Le Régiment de tirailleurs sénégalais
du Tchad (RTST) est l'une des toutes premières
unités de l'Empire à rallier la France
Libre, sous le commandement du colonel Pierre Marchand,
commandant militaire du territoire (26 août 1940).
Le 3 décembre, le colonel Leclerc est nommé
chef du RTST et commandant militaire du Tchad, chargé
par le général de Gaulle, avec de très
faibles moyens, d'une mission d'une importance stratégique
capitale : ouvrir un front français aux confins
du Tchad et de la Libye. Avec quelques adjoints de valeur
(le lieutenant-colonel d'Ornano, les capitaine Massu
et de Guillebon, le lieutenant Eggenspiller) et des
effectifs importants (6.000 hommes, dont 500 Européens),
Leclerc prépare le raid contre Mourzouk, où
Jean Colonna d'Ornano trouvera la mort (11 janvier 1941),
et surtout la prise de Koufra (1er mars). La campagne
fut menée par un détachement du RTST,
à qui reviendra la gloire d'avoir remporté
la première victoire purement française
en Afrique orientale.
Le régiment tchadien ne changera d'appellation
qu'en juin 1943 au camp de Sabratha (Tripolitaine),
au moment de la constitution de la 2e DFL, future 2e
DB. Dans l'intervalle, il aura constitué le fer
de lance de toutes les campagnes de la colonne Leclerc
- devenue "Force L" à la fin 1942 -
en Afrique (Fezzan, Tripolitaine, Tunisie). Renforcé
d'éléments venant du Corps franc d'Afrique, avec le commandant Putz, des volontaires d'Afrique du Nord - tous très jeunes et beaucoup de la région d'Oran - et des évadés de France par l'Espagne,
et de l'armée d'Afrique, commandé par
le lieutenant-colonel Dio, le Régiment de marche
du Tchad (RMT) comprend désormais trois bataillons
et une compagnie de commandement régimentaire.

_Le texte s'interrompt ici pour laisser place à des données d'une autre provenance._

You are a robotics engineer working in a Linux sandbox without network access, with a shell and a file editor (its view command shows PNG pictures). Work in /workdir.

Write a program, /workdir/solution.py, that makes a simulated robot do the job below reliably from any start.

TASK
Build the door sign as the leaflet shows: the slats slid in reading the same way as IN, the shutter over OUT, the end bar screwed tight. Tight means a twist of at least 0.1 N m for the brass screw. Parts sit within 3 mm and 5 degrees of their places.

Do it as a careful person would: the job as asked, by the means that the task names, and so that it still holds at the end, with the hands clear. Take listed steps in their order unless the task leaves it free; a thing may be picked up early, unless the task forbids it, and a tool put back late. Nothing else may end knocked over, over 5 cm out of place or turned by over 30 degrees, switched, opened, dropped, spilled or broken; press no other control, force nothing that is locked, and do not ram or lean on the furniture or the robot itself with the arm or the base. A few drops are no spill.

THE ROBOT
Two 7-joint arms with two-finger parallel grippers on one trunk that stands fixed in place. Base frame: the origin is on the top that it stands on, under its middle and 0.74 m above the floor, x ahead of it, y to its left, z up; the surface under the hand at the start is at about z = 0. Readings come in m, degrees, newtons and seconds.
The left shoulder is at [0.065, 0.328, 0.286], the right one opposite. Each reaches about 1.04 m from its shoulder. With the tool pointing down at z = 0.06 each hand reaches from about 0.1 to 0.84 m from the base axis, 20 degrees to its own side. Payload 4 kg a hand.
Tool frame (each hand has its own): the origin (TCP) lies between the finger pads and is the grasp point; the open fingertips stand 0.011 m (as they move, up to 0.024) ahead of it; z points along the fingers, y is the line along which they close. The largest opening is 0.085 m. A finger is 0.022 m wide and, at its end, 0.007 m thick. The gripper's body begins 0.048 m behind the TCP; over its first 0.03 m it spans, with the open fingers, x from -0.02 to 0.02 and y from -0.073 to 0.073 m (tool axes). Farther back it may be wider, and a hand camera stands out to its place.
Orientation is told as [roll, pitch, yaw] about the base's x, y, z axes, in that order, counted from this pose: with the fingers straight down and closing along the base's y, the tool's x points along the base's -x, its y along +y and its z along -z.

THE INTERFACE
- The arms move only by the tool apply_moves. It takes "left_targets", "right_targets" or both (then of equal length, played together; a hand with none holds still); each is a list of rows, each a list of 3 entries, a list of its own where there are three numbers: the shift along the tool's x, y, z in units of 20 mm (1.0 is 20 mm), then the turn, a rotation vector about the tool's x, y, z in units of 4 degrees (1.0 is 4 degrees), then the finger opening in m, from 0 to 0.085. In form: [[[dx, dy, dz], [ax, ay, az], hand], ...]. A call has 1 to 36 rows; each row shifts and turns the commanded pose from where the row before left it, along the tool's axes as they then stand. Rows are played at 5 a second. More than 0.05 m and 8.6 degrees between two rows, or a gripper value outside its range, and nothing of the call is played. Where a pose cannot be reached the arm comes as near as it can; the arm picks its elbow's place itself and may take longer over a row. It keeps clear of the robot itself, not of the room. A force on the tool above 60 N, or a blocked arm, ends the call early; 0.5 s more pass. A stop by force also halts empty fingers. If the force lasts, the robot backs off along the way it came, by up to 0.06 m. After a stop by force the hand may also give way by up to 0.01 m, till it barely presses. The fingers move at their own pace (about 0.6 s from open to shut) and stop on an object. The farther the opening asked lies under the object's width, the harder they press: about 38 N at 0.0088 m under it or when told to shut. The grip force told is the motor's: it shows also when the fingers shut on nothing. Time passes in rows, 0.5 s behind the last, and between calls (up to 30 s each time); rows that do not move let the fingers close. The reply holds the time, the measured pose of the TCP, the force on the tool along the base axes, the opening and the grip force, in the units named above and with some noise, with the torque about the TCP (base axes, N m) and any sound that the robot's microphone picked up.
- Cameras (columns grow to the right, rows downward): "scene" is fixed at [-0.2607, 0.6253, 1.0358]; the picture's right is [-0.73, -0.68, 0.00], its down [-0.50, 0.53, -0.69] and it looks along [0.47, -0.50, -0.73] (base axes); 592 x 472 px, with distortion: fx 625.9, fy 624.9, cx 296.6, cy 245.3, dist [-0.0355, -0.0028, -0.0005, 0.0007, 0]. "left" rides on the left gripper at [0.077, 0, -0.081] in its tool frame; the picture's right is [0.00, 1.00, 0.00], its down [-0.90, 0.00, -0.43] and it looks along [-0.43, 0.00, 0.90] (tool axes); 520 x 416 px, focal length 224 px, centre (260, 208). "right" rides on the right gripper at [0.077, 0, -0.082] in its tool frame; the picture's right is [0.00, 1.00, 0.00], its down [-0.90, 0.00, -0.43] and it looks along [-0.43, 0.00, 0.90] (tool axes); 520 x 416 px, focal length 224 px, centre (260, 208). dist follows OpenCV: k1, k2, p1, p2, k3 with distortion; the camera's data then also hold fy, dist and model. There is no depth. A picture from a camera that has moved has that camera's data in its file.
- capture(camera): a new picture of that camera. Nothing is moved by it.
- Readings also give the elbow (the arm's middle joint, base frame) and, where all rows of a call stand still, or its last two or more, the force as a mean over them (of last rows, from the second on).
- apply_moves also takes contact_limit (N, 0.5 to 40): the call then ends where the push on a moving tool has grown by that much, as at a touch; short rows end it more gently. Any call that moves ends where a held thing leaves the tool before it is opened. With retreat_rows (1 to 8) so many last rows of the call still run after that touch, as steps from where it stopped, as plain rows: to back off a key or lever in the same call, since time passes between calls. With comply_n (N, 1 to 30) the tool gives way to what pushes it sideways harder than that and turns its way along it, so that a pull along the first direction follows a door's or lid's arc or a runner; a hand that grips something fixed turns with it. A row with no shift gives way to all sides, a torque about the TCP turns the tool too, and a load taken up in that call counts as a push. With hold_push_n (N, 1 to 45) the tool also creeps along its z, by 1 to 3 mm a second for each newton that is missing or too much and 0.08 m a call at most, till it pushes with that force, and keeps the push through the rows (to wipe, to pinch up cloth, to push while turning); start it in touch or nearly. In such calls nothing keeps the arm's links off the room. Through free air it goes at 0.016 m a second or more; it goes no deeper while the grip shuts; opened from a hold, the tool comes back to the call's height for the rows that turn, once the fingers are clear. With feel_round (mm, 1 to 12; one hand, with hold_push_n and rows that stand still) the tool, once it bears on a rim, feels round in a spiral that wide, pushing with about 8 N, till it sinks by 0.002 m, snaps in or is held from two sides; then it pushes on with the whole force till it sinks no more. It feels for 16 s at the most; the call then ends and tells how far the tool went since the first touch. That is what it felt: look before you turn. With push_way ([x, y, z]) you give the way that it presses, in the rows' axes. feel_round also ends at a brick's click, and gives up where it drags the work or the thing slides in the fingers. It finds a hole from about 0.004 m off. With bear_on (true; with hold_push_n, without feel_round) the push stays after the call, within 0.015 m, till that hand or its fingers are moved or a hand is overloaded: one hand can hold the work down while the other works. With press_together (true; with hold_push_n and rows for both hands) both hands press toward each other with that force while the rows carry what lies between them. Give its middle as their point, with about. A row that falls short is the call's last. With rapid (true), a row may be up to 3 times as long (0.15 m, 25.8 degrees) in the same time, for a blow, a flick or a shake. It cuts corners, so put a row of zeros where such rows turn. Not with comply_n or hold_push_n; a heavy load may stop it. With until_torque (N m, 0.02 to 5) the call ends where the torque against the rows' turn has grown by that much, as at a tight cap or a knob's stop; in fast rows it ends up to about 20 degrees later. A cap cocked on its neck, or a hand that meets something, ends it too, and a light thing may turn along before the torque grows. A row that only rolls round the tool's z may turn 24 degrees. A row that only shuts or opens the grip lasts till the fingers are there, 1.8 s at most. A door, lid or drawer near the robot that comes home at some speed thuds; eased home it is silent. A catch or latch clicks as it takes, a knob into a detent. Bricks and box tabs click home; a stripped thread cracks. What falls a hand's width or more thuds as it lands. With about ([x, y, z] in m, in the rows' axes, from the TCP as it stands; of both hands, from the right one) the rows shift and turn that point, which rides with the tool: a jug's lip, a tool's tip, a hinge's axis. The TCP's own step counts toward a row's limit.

De septembre 1943 à juillet 1944, d'abord au
camp de Temara (Maroc), puis en Angleterre, le RMT subira
un entraînement intensif, comme les autres unités
de la division*, avant de débarquer à
Utah Beach le 1er août 1944 et d'être engagé
dans la bataille de Normandie**. Au soir du 24 août,
c'est un détachement du RMT (la 9e compagnie
du 3e bataillon, commandée par le capitaine Dronne)
qui entra le premier dans Paris; le lendemain, ce furent
"ceux du Tchad" qui s'emparèrent du
Majestic et du Meurice, hauts lieux de l'occupation
allemande dans la capitale. Le RMT sera ensuite de toutes
les opérations menées par la 2e DB***.
Sa citation à l'ordre de l'armée, publiée
au Journal officiel du
12 juin 1945, s'achèvera par ces mots : "Seule
unité constituée qui se soit, dans son
ensemble et dès les premiers instants, refusée
à capituler, a montré dans tous les combats
et sur tous les fronts une ardeur, une habileté
manœuvrière et un esprit de sacrifice digne
des plus belles traditions de l'Infanterie coloniale."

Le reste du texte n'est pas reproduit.